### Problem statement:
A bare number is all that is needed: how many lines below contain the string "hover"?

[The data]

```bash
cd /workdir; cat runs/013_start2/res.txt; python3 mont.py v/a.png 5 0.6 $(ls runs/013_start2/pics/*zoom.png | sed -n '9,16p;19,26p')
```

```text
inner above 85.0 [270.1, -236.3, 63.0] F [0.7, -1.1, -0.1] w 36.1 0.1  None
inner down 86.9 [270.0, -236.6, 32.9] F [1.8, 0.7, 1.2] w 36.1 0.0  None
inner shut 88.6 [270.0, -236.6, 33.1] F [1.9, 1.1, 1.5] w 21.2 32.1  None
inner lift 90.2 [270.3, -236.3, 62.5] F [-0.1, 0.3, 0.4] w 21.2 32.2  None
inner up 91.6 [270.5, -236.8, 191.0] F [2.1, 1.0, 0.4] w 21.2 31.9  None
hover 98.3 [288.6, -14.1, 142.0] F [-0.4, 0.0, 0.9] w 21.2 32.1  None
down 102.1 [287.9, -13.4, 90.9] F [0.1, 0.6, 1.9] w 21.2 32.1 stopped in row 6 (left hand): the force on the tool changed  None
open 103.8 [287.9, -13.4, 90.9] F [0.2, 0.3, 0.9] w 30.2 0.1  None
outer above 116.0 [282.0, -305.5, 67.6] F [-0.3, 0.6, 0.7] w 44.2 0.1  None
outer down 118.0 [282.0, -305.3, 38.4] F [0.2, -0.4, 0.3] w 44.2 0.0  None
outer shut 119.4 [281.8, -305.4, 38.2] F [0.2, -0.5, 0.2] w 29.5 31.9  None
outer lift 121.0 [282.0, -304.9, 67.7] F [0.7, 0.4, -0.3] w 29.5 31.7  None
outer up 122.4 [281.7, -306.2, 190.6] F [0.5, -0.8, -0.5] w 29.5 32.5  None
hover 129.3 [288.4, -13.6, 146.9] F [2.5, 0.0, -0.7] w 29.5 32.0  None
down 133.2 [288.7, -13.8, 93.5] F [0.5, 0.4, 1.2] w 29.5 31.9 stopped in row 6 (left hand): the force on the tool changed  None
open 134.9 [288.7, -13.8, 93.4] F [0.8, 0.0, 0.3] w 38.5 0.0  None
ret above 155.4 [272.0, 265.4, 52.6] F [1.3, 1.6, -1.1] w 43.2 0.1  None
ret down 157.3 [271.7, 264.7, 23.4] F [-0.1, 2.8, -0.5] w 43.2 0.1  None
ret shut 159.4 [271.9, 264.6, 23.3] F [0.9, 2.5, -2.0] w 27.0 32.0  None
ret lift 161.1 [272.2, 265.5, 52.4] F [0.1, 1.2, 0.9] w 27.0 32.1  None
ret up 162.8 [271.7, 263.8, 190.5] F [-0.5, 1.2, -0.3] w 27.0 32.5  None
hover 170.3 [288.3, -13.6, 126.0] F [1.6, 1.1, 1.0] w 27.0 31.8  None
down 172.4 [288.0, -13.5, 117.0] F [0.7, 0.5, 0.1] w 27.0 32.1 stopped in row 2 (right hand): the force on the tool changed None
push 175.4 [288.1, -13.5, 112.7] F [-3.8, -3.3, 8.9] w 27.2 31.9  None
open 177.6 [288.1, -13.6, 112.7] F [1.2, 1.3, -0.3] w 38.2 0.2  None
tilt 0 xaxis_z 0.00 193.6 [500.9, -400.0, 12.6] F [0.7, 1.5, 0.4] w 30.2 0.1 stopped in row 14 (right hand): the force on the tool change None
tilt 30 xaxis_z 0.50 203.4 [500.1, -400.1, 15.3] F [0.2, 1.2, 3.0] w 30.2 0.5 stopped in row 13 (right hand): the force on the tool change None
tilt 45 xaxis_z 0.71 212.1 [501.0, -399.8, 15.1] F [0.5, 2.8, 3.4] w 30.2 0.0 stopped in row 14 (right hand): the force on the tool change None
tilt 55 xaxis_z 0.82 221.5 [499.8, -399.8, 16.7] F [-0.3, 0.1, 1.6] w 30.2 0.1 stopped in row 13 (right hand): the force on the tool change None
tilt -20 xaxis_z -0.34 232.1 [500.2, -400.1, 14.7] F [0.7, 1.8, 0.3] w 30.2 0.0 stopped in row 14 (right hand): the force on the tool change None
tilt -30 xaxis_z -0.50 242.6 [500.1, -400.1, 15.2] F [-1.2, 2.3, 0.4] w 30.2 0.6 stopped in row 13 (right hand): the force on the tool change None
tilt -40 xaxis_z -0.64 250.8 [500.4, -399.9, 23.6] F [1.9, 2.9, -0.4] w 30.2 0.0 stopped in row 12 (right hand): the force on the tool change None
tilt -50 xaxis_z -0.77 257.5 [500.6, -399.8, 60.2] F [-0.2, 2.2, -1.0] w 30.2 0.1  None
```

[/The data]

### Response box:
3